It’s festival season in Northern Maryland, and one of the events we regularly attend is the Bel Air Festival of the Arts. We have our favorite vendors we visit every year, but it’s always fun when we run across someone and something new. You never know what you’ll find, including...3D printing?

As we walked the tent-lined aisles, browsing fine art watercolors and artisan jewelry, I saw a booth that almost looked like it didn’t belong. It was filled with colorful molded objects and what looked suspiciously like a 3D printer. Sure enough, the company is called 3D Connected Printing out of Chevy Chase, Md. (just north of Washington, D.C.).  The booth was filled mostly with holiday objects, both lit and unlit, much as you might find in a Hallmark store. But unlike Hallmark, they’d printed the objects themselves.

This is not a typical print shop.
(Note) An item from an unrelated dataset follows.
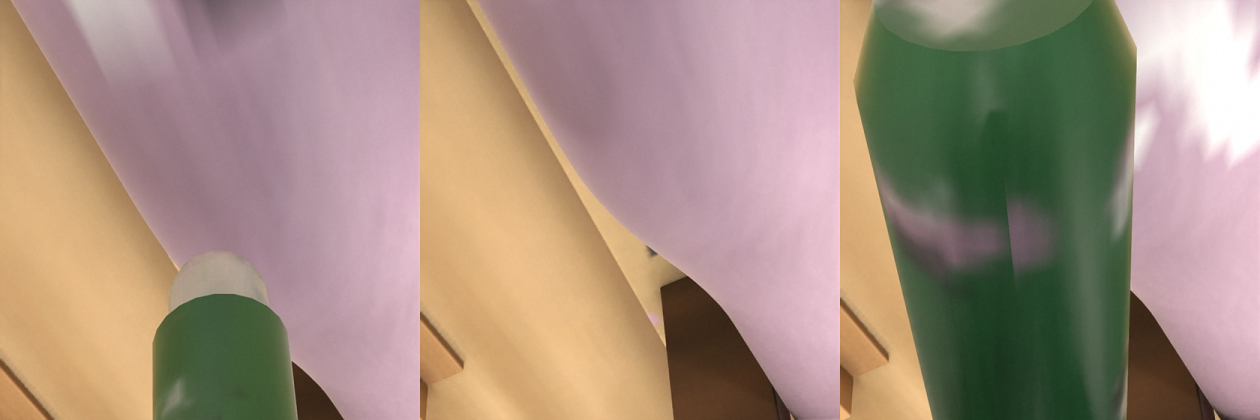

It’s a loose collection of committed enthusiasts selling via Etsy and at local venues and targeting the “prosumer” market. It has eight business-level 3D printers and a team of 12, including 3D modelers and designers.

For consumer sales, their presence made sense. But for business? Then I thought, why not? It reminded me of when commercial printers attend marketing conferences and trade shows. Instead of waiting for the customers to come to you, go to where the customers are. Participating in their events, make yourself present and available (even consider speaking or presenting), so that they are inspired to contact you. Go to local business and Chamber of Commerce events. I still wonder why this is not something printers regularly do.

At PRINT 19, the aisles are lined with vendors that supply tools for every aspect of a printer’s business administration, workflow, and production. Why would we not expect to see the same from printers at marketing conferences? Here are samples of high-speed inkjet. Aren’t these dimensional pieces fun? Touch this piece with our latest specialty coating. Yet, the printer at a marketing show or conference remains the exception rather than the rule.

Ever wonder why this is? “Taking it to the people” works for Big Pharma, with mainstream media ads, complete with disclaimers. It works for politicians, although unfortunately, without the disclaimers. Why not printers? Isn’t that what printers tell their customers when it comes to multichannel marketing? “Put your marketing where the eyeballs are”? Call me crazy, but it seems to me that the same rule applies.  

That’s why it was so interesting to me to see a 3D printer at an art fair. Yes, 3D Connected Printing has an Etsy shop, but they do custom design and printing for businesses, too. What better venue than to display at a high-traffic event that draws people from all over the region? Not just regular people, but business owners. Marketing specialists. Architects. Artists. I would have to hope that the owners of the business anticipated this and had samples of business projects—jewelry prototypes, perhaps, 3D architectural renderings, or any of the types of jobs they might like to receive from the business community. I didn’t get inside the booth (it was busy), but I can hope.

Whether or not this shop had items that targeted the business community, the presence of their booth sparked some interesting questions, and I’d love to hear your thoughts. Have you considered non-traditional marketing venues? If so, what?